Ezra Drown, Jr, listed, fifth from the bottom, in this page of students at Newbury Seminary in New Hampshire, 1845.

Ezra Drown, Jr. was born in Nashua, New Hampshire in 1825 to a well-to-do family. He was educated at the Newbury Seminary through what was equivalent to high school and then enrolled at Dartmouth College, one of the famed Ivy League schools of New England. An 1871 account by Charles Negus, who became a friend when Drown was a young man, related that a prank by some Dartmouth students, including Drown, involving the theft of watermelons from a local farmer went awry when he turned the offenders in and they were given a punishment they thought was not merited given the offense.

In retaliation, the students went to the farmer’s grist mill and inflicted major damage on it and the response was such that, likely facing a suspension or expulsion, Drown fled the school and the Granite State and joined an emigrant party that headed west to Iowa. He settled in Fairfield in Jefferson County in the southeastern portion of the state and, according to Negus, walked into the hotel run by Thomas Dickey and quickly ingratiated himself there. It was pointed out that the short, stout young man was clearly intelligent, but his clothes were well-worn from his long migration.

An early mention of Drown as well as his friend Charles Negus in Fairfield, Des Moines Courier, 24 April 1850.

Drown was depicted as dejected and forlorn until some money arrived and Negus added that the windfall was from the young man’s father who was only then notified, from Iowa, of his son’s withdrawal from Dartmouth and his sudden exodus to the midwest. Flush with some cash, Drown immediately “read law” with a Fairfield firm, which, instead of going to law schools, was how most attorneys received their legal education.

Negus called Drown “an apt scholar, [and] a close student” who was quickly admitted to the bar, which did not involve an exam, but, rather, was a session with a judge who asked questions intended to elicit evidence of a solid understanding of the law.
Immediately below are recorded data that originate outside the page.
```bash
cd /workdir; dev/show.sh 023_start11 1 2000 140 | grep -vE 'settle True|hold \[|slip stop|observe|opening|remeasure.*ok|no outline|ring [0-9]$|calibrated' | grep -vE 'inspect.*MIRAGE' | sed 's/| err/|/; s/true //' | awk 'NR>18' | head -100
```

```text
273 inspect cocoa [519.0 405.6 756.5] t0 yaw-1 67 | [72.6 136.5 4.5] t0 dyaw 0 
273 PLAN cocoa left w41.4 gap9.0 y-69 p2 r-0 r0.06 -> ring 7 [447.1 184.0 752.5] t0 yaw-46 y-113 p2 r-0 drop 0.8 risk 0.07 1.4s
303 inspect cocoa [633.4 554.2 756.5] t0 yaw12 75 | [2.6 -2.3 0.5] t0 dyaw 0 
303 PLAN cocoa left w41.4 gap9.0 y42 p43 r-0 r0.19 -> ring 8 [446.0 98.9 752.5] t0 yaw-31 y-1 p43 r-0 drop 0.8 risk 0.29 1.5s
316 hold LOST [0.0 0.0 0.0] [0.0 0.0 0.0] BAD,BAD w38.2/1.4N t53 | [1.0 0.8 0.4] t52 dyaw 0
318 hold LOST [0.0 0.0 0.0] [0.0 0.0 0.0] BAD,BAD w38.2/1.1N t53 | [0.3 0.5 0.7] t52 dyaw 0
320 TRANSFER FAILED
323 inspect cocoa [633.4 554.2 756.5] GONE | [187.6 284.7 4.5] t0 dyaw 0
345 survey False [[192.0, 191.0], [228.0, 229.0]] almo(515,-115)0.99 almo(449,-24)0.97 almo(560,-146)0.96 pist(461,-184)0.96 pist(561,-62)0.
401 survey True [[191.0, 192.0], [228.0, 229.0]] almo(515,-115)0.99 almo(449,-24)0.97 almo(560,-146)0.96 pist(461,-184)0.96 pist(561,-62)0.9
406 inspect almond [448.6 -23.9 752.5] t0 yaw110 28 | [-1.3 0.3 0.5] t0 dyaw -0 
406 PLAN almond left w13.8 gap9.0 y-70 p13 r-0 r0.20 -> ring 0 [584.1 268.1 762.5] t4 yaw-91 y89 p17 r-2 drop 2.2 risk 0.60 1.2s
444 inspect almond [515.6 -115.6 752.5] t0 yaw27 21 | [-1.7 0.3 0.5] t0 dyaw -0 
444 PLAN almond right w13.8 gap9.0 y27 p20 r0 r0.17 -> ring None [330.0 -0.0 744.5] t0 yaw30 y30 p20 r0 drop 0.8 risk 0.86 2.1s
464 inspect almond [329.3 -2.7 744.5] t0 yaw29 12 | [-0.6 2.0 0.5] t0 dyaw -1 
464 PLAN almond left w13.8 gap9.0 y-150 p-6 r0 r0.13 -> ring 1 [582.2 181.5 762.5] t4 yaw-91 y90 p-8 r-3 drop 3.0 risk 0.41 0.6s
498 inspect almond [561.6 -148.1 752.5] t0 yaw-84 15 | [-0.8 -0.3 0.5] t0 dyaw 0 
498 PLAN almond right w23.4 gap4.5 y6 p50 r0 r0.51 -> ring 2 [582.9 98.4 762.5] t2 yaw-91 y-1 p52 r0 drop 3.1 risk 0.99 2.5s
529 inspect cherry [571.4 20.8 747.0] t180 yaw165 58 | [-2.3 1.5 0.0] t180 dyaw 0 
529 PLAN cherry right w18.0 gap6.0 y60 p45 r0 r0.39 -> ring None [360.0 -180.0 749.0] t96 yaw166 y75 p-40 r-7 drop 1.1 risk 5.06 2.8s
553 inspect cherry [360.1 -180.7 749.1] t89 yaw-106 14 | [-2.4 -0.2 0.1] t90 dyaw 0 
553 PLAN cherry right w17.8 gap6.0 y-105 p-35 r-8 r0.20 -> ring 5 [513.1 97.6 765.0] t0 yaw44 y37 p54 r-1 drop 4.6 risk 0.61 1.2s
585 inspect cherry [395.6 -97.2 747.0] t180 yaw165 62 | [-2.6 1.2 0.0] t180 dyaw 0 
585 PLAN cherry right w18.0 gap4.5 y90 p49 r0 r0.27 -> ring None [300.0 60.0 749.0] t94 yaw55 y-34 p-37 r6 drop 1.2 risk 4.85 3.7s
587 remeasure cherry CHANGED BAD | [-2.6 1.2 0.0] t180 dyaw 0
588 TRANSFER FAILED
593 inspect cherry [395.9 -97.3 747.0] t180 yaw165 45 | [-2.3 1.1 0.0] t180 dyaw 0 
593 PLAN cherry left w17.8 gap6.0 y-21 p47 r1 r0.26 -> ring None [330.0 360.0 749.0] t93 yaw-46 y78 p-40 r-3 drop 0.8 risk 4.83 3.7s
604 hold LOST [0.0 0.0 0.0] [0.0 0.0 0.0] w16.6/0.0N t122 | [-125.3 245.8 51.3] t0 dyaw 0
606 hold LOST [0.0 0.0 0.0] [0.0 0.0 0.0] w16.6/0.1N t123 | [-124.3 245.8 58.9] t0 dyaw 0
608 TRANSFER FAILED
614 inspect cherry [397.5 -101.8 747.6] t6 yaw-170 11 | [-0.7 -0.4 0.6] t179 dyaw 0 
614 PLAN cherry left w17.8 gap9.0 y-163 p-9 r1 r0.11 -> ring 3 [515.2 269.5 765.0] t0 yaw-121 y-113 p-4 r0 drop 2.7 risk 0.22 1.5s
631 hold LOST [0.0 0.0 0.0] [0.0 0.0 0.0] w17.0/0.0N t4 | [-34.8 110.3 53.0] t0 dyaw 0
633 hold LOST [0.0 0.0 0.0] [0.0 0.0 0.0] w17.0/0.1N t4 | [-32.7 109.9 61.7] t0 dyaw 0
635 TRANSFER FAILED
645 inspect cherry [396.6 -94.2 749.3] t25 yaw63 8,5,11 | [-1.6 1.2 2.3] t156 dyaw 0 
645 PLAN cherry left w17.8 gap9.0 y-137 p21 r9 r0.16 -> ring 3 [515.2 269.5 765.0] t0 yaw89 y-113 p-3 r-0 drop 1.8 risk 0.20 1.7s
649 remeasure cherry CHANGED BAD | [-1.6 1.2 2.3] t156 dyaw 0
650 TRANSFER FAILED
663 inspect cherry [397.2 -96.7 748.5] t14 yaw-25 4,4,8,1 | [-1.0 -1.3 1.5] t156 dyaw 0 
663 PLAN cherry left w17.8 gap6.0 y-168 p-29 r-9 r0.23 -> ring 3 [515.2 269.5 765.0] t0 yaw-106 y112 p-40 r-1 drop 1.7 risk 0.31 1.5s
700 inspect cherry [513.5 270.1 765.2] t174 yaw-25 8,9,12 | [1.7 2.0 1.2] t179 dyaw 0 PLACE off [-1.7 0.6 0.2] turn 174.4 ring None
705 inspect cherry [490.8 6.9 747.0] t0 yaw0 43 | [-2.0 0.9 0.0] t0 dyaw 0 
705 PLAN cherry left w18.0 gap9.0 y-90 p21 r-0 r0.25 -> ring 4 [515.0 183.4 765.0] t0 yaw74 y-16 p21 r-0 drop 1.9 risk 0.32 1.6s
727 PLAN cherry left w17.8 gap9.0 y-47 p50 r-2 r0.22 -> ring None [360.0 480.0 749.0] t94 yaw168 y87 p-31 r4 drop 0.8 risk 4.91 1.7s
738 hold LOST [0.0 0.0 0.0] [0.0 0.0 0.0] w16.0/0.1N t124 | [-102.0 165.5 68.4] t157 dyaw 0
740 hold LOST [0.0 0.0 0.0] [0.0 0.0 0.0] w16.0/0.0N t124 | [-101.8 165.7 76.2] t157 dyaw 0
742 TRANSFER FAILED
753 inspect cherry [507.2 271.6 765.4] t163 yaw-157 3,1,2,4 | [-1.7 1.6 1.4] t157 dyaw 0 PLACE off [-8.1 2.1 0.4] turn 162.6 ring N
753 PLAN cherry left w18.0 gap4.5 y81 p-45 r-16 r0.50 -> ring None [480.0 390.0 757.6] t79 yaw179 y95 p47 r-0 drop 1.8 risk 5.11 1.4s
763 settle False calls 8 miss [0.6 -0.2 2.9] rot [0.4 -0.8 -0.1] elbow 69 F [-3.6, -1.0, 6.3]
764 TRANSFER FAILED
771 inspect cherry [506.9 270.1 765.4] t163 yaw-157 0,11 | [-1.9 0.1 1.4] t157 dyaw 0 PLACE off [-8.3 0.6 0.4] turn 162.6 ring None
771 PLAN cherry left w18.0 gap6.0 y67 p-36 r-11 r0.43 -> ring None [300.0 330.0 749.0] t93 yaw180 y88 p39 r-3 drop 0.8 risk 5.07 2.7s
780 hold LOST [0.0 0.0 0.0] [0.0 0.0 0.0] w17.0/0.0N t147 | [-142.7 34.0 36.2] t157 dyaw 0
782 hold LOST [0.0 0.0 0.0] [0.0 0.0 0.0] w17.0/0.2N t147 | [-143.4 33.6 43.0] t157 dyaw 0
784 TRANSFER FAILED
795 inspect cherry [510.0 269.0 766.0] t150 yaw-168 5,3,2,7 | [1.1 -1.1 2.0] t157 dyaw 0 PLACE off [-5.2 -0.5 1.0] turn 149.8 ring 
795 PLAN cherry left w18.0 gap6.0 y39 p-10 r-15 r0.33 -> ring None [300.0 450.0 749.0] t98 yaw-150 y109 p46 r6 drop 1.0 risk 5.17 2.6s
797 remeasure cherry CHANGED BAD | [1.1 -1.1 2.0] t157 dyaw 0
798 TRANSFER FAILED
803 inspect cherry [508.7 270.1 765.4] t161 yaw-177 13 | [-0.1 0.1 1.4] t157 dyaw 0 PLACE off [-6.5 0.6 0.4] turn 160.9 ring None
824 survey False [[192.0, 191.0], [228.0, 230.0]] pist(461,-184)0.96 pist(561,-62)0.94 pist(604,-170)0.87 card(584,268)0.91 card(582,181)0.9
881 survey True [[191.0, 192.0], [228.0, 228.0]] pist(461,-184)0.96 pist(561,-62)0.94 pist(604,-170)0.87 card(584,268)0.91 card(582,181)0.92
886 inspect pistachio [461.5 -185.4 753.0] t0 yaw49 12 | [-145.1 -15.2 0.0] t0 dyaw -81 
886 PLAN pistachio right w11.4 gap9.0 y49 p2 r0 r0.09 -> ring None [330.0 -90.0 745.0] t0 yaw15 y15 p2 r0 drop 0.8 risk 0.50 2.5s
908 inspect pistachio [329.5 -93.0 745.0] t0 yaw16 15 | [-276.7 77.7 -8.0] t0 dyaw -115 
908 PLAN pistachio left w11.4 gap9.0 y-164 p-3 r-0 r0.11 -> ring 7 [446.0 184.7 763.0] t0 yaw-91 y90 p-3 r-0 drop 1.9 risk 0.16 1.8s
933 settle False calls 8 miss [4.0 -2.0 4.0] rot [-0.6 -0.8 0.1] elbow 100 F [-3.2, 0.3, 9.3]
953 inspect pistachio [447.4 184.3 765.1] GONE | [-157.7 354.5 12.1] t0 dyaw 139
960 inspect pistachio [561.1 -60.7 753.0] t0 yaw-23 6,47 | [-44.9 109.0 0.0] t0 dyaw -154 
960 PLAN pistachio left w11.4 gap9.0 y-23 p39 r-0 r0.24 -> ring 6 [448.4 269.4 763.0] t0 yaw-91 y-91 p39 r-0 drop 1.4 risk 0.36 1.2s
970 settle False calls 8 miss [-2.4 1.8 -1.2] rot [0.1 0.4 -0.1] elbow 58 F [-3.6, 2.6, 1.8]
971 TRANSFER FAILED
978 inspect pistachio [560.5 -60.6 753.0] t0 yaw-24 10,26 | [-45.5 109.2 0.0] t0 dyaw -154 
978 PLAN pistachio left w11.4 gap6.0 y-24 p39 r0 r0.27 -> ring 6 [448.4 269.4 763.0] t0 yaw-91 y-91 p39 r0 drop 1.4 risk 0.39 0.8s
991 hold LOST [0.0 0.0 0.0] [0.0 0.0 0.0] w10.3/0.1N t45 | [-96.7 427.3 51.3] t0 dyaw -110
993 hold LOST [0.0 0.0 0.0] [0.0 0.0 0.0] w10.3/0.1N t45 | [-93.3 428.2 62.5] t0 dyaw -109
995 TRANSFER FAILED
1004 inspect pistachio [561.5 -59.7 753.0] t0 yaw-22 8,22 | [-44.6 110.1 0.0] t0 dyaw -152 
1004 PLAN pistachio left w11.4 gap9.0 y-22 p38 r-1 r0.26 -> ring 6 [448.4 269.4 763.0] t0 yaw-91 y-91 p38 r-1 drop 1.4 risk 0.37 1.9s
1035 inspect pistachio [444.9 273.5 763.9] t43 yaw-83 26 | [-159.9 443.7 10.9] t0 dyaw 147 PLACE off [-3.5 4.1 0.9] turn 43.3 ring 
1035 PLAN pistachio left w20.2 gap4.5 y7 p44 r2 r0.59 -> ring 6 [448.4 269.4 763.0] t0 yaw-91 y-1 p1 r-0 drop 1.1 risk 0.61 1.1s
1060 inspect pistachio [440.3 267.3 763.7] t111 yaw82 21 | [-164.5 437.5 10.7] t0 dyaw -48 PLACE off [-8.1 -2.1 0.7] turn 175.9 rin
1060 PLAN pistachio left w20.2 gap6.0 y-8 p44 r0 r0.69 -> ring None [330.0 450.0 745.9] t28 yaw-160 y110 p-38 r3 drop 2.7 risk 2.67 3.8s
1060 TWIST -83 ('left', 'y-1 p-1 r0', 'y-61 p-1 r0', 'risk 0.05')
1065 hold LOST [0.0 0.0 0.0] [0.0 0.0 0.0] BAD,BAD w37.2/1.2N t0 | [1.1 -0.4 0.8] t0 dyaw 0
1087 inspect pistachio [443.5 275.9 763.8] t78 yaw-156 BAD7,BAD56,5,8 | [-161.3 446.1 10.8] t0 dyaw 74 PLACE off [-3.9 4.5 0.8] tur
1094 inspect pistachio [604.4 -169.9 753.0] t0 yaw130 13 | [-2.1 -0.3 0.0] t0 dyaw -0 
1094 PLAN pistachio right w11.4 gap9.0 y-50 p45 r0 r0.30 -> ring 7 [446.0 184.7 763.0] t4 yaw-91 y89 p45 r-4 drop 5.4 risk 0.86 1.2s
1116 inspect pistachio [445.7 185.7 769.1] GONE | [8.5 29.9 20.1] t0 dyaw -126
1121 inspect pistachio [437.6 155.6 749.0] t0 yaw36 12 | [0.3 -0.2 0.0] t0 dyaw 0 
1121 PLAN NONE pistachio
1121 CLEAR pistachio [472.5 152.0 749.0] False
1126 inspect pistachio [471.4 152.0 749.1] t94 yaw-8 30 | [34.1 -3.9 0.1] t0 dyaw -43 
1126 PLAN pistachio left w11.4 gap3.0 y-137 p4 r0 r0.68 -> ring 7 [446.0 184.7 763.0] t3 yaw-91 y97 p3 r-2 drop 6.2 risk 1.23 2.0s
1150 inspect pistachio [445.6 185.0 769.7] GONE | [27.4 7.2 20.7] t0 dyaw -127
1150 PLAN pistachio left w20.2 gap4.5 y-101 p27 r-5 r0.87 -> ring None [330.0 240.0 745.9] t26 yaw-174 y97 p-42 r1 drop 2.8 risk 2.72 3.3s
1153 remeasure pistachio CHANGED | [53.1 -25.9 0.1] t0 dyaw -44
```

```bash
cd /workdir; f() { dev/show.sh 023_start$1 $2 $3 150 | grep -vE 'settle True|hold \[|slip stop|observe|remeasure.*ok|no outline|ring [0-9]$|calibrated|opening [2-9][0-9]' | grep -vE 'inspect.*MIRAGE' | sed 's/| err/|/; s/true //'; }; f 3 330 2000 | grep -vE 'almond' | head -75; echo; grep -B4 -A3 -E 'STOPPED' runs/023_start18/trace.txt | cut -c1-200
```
Once Drown became a lawyer, however, said Negus, “he was not very scrupulous as to what he did to accomplish his ends, but he was of a popular pleasing turn . . . and made many warm friends.”

Drown, his wife Adeline Dickey and two young boarders as enumerated in Fairfield for the 1850 federal census. This, by the way, was 15 days after California was admitted to the Union.

Drown supplemented his work as an attorney by being editor of a Democratic Party newspaper in Fairfield “and he gained much notoriety for his sarcasm and wit,” though he also the prosecuting attorney, what we’d call a district attorney now, for Jefferson County for several years. Finally, he was a state militia general and was fond of being referred to as “General Drown.” Negus also told the story of what appeared to be Drown’s dalliance with a married woman, though he insisted that it was an innocent misunderstanding involving a drunken jealous husband.

In late October 1849, Dickey eloped with the hotel owner’s daughter Adeline and Negus reported that Drown used money he’d collected as administrator of a local farmer’s estate to pay for the expenses of the nuptial and honeymoon, during which he represented himself as a U.S. Army captain. Moreover, when an indictment was filed against Drown and discovery made prior to trial, Negus, who represented his friend, asked him to go to the prosecuting attorneys to gather documents for review.

Part of the captain’s account and mention of Drown’s preparation of a statement on the sinking of the steamer Independence off an island on the coast of Baja California Sur, México, Nevada [City, California] Journal, 8 April 1853.

When Drown returned to Negus’ office, he casually remarked that it was quite cold and they needed a roaring fire and tossed the papers into the stove. With the case so compromised, the matter was dropped but it was added that “Drown’s shortcomings . . . had very much prejudiced public opinion against him, so much so that it was not very desirable for him to stay in the vicinity of Fairfield.”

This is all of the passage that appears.